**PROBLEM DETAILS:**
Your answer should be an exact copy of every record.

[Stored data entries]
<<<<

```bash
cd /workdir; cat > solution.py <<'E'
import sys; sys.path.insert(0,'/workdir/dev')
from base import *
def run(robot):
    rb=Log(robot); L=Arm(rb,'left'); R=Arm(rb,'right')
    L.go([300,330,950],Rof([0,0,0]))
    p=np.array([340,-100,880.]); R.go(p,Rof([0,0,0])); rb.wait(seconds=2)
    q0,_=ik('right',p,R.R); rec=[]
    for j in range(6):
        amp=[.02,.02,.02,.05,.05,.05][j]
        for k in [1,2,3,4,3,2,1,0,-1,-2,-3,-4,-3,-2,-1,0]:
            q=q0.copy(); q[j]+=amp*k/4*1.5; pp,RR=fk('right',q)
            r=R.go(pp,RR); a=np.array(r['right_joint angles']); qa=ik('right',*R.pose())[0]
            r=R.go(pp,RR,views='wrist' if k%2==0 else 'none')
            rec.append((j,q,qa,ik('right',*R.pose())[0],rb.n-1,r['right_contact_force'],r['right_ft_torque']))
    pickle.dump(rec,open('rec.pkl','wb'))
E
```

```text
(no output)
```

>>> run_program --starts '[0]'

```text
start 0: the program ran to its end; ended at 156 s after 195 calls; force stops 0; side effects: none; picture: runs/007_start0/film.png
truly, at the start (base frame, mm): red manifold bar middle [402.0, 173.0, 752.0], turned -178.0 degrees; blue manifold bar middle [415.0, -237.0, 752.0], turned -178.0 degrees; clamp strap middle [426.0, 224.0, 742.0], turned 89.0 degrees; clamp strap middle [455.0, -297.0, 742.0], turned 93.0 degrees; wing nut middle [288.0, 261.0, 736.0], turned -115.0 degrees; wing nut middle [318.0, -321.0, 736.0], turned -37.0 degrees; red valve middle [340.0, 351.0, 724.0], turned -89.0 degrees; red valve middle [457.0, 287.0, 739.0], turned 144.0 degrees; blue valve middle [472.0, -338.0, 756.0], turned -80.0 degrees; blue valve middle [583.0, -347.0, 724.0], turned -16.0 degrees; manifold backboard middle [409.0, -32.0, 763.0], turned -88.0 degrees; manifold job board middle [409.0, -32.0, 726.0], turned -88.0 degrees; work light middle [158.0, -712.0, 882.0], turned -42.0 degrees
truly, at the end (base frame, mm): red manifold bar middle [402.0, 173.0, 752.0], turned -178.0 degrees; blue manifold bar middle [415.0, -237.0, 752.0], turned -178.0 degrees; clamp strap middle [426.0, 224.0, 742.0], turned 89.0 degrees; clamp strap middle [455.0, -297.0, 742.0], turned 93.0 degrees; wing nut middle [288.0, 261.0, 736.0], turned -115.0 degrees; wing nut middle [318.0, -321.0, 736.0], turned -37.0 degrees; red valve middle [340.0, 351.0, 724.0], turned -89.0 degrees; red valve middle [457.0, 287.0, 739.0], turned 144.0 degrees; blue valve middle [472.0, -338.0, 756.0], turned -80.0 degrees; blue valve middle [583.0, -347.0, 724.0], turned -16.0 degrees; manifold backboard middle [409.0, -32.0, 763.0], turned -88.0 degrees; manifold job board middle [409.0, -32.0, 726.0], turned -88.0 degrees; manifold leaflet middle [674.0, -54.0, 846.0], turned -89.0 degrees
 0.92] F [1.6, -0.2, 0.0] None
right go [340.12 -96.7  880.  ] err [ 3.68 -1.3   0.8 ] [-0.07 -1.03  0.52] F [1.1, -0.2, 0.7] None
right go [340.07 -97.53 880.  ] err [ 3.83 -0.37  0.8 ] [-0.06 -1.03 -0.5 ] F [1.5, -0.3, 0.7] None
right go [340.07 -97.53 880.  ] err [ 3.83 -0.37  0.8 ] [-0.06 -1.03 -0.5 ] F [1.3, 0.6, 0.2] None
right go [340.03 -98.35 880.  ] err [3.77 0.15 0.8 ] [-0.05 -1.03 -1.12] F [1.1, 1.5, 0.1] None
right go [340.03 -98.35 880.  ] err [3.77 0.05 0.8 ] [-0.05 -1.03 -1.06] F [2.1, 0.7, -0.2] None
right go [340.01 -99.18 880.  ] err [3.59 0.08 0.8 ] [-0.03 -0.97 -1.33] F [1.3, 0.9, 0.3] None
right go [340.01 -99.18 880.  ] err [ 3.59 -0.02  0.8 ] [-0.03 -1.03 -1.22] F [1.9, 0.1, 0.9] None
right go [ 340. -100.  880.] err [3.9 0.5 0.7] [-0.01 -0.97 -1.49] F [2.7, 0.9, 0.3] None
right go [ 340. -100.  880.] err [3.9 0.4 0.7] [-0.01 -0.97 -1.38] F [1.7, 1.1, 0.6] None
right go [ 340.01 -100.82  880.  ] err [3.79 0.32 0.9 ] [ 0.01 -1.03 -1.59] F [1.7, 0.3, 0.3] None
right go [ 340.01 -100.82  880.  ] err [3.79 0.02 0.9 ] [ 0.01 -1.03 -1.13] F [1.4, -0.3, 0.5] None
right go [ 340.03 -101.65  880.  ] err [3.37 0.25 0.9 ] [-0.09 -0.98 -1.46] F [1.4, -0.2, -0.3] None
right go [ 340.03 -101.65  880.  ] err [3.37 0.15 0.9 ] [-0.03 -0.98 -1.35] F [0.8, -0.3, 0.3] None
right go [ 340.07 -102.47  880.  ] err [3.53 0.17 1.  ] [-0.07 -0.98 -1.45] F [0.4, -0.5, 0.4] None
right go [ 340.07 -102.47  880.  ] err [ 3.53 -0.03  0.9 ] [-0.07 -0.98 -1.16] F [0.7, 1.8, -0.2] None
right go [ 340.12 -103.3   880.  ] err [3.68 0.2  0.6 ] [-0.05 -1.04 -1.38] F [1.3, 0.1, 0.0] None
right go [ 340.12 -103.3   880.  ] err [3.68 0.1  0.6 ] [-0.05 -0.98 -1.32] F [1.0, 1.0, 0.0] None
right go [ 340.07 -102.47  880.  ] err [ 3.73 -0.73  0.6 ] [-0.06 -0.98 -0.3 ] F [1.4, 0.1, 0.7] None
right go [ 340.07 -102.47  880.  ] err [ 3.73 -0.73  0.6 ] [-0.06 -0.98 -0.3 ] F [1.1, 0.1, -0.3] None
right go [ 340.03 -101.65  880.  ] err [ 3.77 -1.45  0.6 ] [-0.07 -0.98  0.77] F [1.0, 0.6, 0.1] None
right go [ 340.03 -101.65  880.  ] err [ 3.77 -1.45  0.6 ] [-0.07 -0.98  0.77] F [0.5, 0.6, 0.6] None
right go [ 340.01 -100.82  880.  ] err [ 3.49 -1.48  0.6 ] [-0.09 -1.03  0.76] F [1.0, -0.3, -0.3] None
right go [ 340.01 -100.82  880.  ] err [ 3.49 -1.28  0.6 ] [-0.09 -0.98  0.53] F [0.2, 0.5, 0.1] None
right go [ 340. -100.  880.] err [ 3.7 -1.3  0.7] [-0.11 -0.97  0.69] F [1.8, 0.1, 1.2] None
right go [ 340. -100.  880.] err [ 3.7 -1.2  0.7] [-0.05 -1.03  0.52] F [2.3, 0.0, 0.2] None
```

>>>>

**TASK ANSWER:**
```bash
cd /workdir; cat > solution.py <<'E'
import sys; sys.path.insert(0,'/workdir/dev')
from base import *
def run(robot):
    rb=Log(robot); L=Arm(rb,'left'); R=Arm(rb,'right')
    L.go([300,330,950],Rof([0,0,0]))
    p=np.array([340,-100,880.]); R.go(p,Rof([0,0,0])); rb.wait(seconds=2)
    q0,_=ik('right',p,R.R); rec=[]
    for j in range(6):
        amp=[.02,.02,.02,.05,.05,.05][j]
        for k in [1,2,3,4,3,2,1,0,-1,-2,-3,-4,-3,-2,-1,0]:
            q=q0.copy(); q[j]+=amp*k/4*1.5; pp,RR=fk('right',q)
            r=R.go(pp,RR); a=np.array(r['right_joint angles']); qa=ik('right',*R.pose())[0]
            r=R.go(pp,RR,views='wrist' if k%2==0 else 'none')
            rec.append((j,q,qa,ik('right',*R.pose())[0],rb.n-1,r['right_contact_force'],r['right_ft_torque']))
    pickle.dump(rec,open('rec.pkl','wb'))
E
```

```text
(no output)
```

>>> run_program --starts '[0]'

```text
start 0: the program ran to its end; ended at 156 s after 195 calls; force stops 0; side effects: none; picture: runs/007_start0/film.png
truly, at the start (base frame, mm): red manifold bar middle [402.0, 173.0, 752.0], turned -178.0 degrees; blue manifold bar middle [415.0, -237.0, 752.0], turned -178.0 degrees; clamp strap middle [426.0, 224.0, 742.0], turned 89.0 degrees; clamp strap middle [455.0, -297.0, 742.0], turned 93.0 degrees; wing nut middle [288.0, 261.0, 736.0], turned -115.0 degrees; wing nut middle [318.0, -321.0, 736.0], turned -37.0 degrees; red valve middle [340.0, 351.0, 724.0], turned -89.0 degrees; red valve middle [457.0, 287.0, 739.0], turned 144.0 degrees; blue valve middle [472.0, -338.0, 756.0], turned -80.0 degrees; blue valve middle [583.0, -347.0, 724.0], turned -16.0 degrees; manifold backboard middle [409.0, -32.0, 763.0], turned -88.0 degrees; manifold job board middle [409.0, -32.0, 726.0], turned -88.0 degrees; work light middle [158.0, -712.0, 882.0], turned -42.0 degrees
truly, at the end (base frame, mm): red manifold bar middle [402.0, 173.0, 752.0], turned -178.0 degrees; blue manifold bar middle [415.0, -237.0, 752.0], turned -178.0 degrees; clamp strap middle [426.0, 224.0, 742.0], turned 89.0 degrees; clamp strap middle [455.0, -297.0, 742.0], turned 93.0 degrees; wing nut middle [288.0, 261.0, 736.0], turned -115.0 degrees; wing nut middle [318.0, -321.0, 736.0], turned -37.0 degrees; red valve middle [340.0, 351.0, 724.0], turned -89.0 degrees; red valve middle [457.0, 287.0, 739.0], turned 144.0 degrees; blue valve middle [472.0, -338.0, 756.0], turned -80.0 degrees; blue valve middle [583.0, -347.0, 724.0], turned -16.0 degrees; manifold backboard middle [409.0, -32.0, 763.0], turned -88.0 degrees; manifold job board middle [409.0, -32.0, 726.0], turned -88.0 degrees; manifold leaflet middle [674.0, -54.0, 846.0], turned -89.0 degrees
 0.92] F [1.6, -0.2, 0.0] None
right go [340.12 -96.7  880.  ] err [ 3.68 -1.3   0.8 ] [-0.07 -1.03  0.52] F [1.1, -0.2, 0.7] None
right go [340.07 -97.53 880.  ] err [ 3.83 -0.37  0.8 ] [-0.06 -1.03 -0.5 ] F [1.5, -0.3, 0.7] None
right go [340.07 -97.53 880.  ] err [ 3.83 -0.37  0.8 ] [-0.06 -1.03 -0.5 ] F [1.3, 0.6, 0.2] None
right go [340.03 -98.35 880.  ] err [3.77 0.15 0.8 ] [-0.05 -1.03 -1.12] F [1.1, 1.5, 0.1] None
right go [340.03 -98.35 880.  ] err [3.77 0.05 0.8 ] [-0.05 -1.03 -1.06] F [2.1, 0.7, -0.2] None
right go [340.01 -99.18 880.  ] err [3.59 0.08 0.8 ] [-0.03 -0.97 -1.33] F [1.3, 0.9, 0.3] None
right go [340.01 -99.18 880.  ] err [ 3.59 -0.02  0.8 ] [-0.03 -1.03 -1.22] F [1.9, 0.1, 0.9] None
right go [ 340. -100.  880.] err [3.9 0.5 0.7] [-0.01 -0.97 -1.49] F [2.7, 0.9, 0.3] None
right go [ 340. -100.  880.] err [3.9 0.4 0.7] [-0.01 -0.97 -1.38] F [1.7, 1.1, 0.6] None
right go [ 340.01 -100.82  880.  ] err [3.79 0.32 0.9 ] [ 0.01 -1.03 -1.59] F [1.7, 0.3, 0.3] None
right go [ 340.01 -100.82  880.  ] err [3.79 0.02 0.9 ] [ 0.01 -1.03 -1.13] F [1.4, -0.3, 0.5] None
right go [ 340.03 -101.65  880.  ] err [3.37 0.25 0.9 ] [-0.09 -0.98 -1.46] F [1.4, -0.2, -0.3] None
right go [ 340.03 -101.65  880.  ] err [3.37 0.15 0.9 ] [-0.03 -0.98 -1.35] F [0.8, -0.3, 0.3] None
right go [ 340.07 -102.47  880.  ] err [3.53 0.17 1.  ] [-0.07 -0.98 -1.45] F [0.4, -0.5, 0.4] None
right go [ 340.07 -102.47  880.  ] err [ 3.53 -0.03  0.9 ] [-0.07 -0.98 -1.16] F [0.7, 1.8, -0.2] None
right go [ 340.12 -103.3   880.  ] err [3.68 0.2  0.6 ] [-0.05 -1.04 -1.38] F [1.3, 0.1, 0.0] None
right go [ 340.12 -103.3   880.  ] err [3.68 0.1  0.6 ] [-0.05 -0.98 -1.32] F [1.0, 1.0, 0.0] None
right go [ 340.07 -102.47  880.  ] err [ 3.73 -0.73  0.6 ] [-0.06 -0.98 -0.3 ] F [1.4, 0.1, 0.7] None
right go [ 340.07 -102.47  880.  ] err [ 3.73 -0.73  0.6 ] [-0.06 -0.98 -0.3 ] F [1.1, 0.1, -0.3] None
right go [ 340.03 -101.65  880.  ] err [ 3.77 -1.45  0.6 ] [-0.07 -0.98  0.77] F [1.0, 0.6, 0.1] None
right go [ 340.03 -101.65  880.  ] err [ 3.77 -1.45  0.6 ] [-0.07 -0.98  0.77] F [0.5, 0.6, 0.6] None
right go [ 340.01 -100.82  880.  ] err [ 3.49 -1.48  0.6 ] [-0.09 -1.03  0.76] F [1.0, -0.3, -0.3] None
right go [ 340.01 -100.82  880.  ] err [ 3.49 -1.28  0.6 ] [-0.09 -0.98  0.53] F [0.2, 0.5, 0.1] None
right go [ 340. -100.  880.] err [ 3.7 -1.3  0.7] [-0.11 -0.97  0.69] F [1.8, 0.1, 1.2] None
right go [ 340. -100.  880.] err [ 3.7 -1.2  0.7] [-0.05 -1.03  0.52] F [2.3, 0.0, 0.2] None
```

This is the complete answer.